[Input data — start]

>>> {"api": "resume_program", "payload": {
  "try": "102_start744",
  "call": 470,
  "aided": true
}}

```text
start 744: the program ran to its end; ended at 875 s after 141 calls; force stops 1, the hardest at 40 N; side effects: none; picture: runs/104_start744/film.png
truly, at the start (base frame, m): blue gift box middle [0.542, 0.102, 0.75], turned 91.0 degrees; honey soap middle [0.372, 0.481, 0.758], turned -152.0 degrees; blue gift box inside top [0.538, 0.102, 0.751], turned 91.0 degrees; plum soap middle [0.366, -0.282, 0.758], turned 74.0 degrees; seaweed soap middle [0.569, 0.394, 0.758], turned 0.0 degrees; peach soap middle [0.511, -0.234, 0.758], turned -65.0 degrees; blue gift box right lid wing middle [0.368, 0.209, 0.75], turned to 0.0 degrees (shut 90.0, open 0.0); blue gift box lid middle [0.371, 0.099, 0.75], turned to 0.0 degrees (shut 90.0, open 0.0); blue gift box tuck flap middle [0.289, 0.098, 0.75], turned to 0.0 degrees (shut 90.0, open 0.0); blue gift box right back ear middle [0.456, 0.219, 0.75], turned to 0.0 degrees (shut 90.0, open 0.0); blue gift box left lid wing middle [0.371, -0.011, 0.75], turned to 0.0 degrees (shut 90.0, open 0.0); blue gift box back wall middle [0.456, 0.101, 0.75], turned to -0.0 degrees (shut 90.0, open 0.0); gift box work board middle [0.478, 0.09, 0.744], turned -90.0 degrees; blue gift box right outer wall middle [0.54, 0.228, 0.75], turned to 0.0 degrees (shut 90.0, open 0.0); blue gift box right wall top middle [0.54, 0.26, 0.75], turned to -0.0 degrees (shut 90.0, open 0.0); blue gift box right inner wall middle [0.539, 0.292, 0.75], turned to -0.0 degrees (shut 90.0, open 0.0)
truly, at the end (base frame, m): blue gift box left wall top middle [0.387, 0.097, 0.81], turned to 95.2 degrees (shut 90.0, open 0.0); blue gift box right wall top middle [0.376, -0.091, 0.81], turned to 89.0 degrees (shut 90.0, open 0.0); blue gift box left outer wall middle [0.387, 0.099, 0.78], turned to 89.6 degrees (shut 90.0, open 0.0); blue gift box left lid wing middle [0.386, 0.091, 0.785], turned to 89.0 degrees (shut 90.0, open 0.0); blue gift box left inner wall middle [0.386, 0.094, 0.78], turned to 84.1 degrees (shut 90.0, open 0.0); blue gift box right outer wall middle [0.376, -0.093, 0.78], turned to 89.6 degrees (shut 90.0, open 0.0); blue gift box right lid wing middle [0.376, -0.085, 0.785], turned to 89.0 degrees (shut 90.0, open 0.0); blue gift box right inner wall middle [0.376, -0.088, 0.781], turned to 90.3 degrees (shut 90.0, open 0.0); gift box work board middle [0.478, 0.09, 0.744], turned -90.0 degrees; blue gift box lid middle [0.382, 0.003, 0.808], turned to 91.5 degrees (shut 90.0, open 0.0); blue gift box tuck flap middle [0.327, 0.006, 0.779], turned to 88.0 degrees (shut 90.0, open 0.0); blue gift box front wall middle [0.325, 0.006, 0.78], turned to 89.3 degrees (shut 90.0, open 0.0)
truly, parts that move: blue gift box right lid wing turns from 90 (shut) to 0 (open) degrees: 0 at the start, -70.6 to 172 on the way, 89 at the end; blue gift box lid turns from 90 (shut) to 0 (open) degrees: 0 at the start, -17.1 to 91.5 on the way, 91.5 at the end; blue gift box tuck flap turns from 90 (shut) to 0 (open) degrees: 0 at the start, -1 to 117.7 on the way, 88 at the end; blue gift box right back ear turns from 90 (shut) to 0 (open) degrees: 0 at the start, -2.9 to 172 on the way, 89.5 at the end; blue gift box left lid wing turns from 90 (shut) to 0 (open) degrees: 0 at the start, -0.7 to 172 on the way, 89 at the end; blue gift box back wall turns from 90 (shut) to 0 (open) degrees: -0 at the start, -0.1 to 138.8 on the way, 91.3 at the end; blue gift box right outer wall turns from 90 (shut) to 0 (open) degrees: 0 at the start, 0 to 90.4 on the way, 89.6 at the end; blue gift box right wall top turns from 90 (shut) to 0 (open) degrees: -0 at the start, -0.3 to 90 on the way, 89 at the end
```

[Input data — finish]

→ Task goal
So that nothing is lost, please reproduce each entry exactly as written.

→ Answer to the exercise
>>> {"api": "resume_program", "payload": {
  "try": "102_start744",
  "call": 470,
  "aided": true
}}

```text
start 744: the program ran to its end; ended at 875 s after 141 calls; force stops 1, the hardest at 40 N; side effects: none; picture: runs/104_start744/film.png
truly, at the start (base frame, m): blue gift box middle [0.542, 0.102, 0.75], turned 91.0 degrees; honey soap middle [0.372, 0.481, 0.758], turned -152.0 degrees; blue gift box inside top [0.538, 0.102, 0.751], turned 91.0 degrees; plum soap middle [0.366, -0.282, 0.758], turned 74.0 degrees; seaweed soap middle [0.569, 0.394, 0.758], turned 0.0 degrees; peach soap middle [0.511, -0.234, 0.758], turned -65.0 degrees; blue gift box right lid wing middle [0.368, 0.209, 0.75], turned to 0.0 degrees (shut 90.0, open 0.0); blue gift box lid middle [0.371, 0.099, 0.75], turned to 0.0 degrees (shut 90.0, open 0.0); blue gift box tuck flap middle [0.289, 0.098, 0.75], turned to 0.0 degrees (shut 90.0, open 0.0); blue gift box right back ear middle [0.456, 0.219, 0.75], turned to 0.0 degrees (shut 90.0, open 0.0); blue gift box left lid wing middle [0.371, -0.011, 0.75], turned to 0.0 degrees (shut 90.0, open 0.0); blue gift box back wall middle [0.456, 0.101, 0.75], turned to -0.0 degrees (shut 90.0, open 0.0); gift box work board middle [0.478, 0.09, 0.744], turned -90.0 degrees; blue gift box right outer wall middle [0.54, 0.228, 0.75], turned to 0.0 degrees (shut 90.0, open 0.0); blue gift box right wall top middle [0.54, 0.26, 0.75], turned to -0.0 degrees (shut 90.0, open 0.0); blue gift box right inner wall middle [0.539, 0.292, 0.75], turned to -0.0 degrees (shut 90.0, open 0.0)
truly, at the end (base frame, m): blue gift box left wall top middle [0.387, 0.097, 0.81], turned to 95.2 degrees (shut 90.0, open 0.0); blue gift box right wall top middle [0.376, -0.091, 0.81], turned to 89.0 degrees (shut 90.0, open 0.0); blue gift box left outer wall middle [0.387, 0.099, 0.78], turned to 89.6 degrees (shut 90.0, open 0.0); blue gift box left lid wing middle [0.386, 0.091, 0.785], turned to 89.0 degrees (shut 90.0, open 0.0); blue gift box left inner wall middle [0.386, 0.094, 0.78], turned to 84.1 degrees (shut 90.0, open 0.0); blue gift box right outer wall middle [0.376, -0.093, 0.78], turned to 89.6 degrees (shut 90.0, open 0.0); blue gift box right lid wing middle [0.376, -0.085, 0.785], turned to 89.0 degrees (shut 90.0, open 0.0); blue gift box right inner wall middle [0.376, -0.088, 0.781], turned to 90.3 degrees (shut 90.0, open 0.0); gift box work board middle [0.478, 0.09, 0.744], turned -90.0 degrees; blue gift box lid middle [0.382, 0.003, 0.808], turned to 91.5 degrees (shut 90.0, open 0.0); blue gift box tuck flap middle [0.327, 0.006, 0.779], turned to 88.0 degrees (shut 90.0, open 0.0); blue gift box front wall middle [0.325, 0.006, 0.78], turned to 89.3 degrees (shut 90.0, open 0.0)
truly, parts that move: blue gift box right lid wing turns from 90 (shut) to 0 (open) degrees: 0 at the start, -70.6 to 172 on the way, 89 at the end; blue gift box lid turns from 90 (shut) to 0 (open) degrees: 0 at the start, -17.1 to 91.5 on the way, 91.5 at the end; blue gift box tuck flap turns from 90 (shut) to 0 (open) degrees: 0 at the start, -1 to 117.7 on the way, 88 at the end; blue gift box right back ear turns from 90 (shut) to 0 (open) degrees: 0 at the start, -2.9 to 172 on the way, 89.5 at the end; blue gift box left lid wing turns from 90 (shut) to 0 (open) degrees: 0 at the start, -0.7 to 172 on the way, 89 at the end; blue gift box back wall turns from 90 (shut) to 0 (open) degrees: -0 at the start, -0.1 to 138.8 on the way, 91.3 at the end; blue gift box right outer wall turns from 90 (shut) to 0 (open) degrees: 0 at the start, 0 to 90.4 on the way, 89.6 at the end; blue gift box right wall top turns from 90 (shut) to 0 (open) degrees: -0 at the start, -0.3 to 90 on the way, 89 at the end
```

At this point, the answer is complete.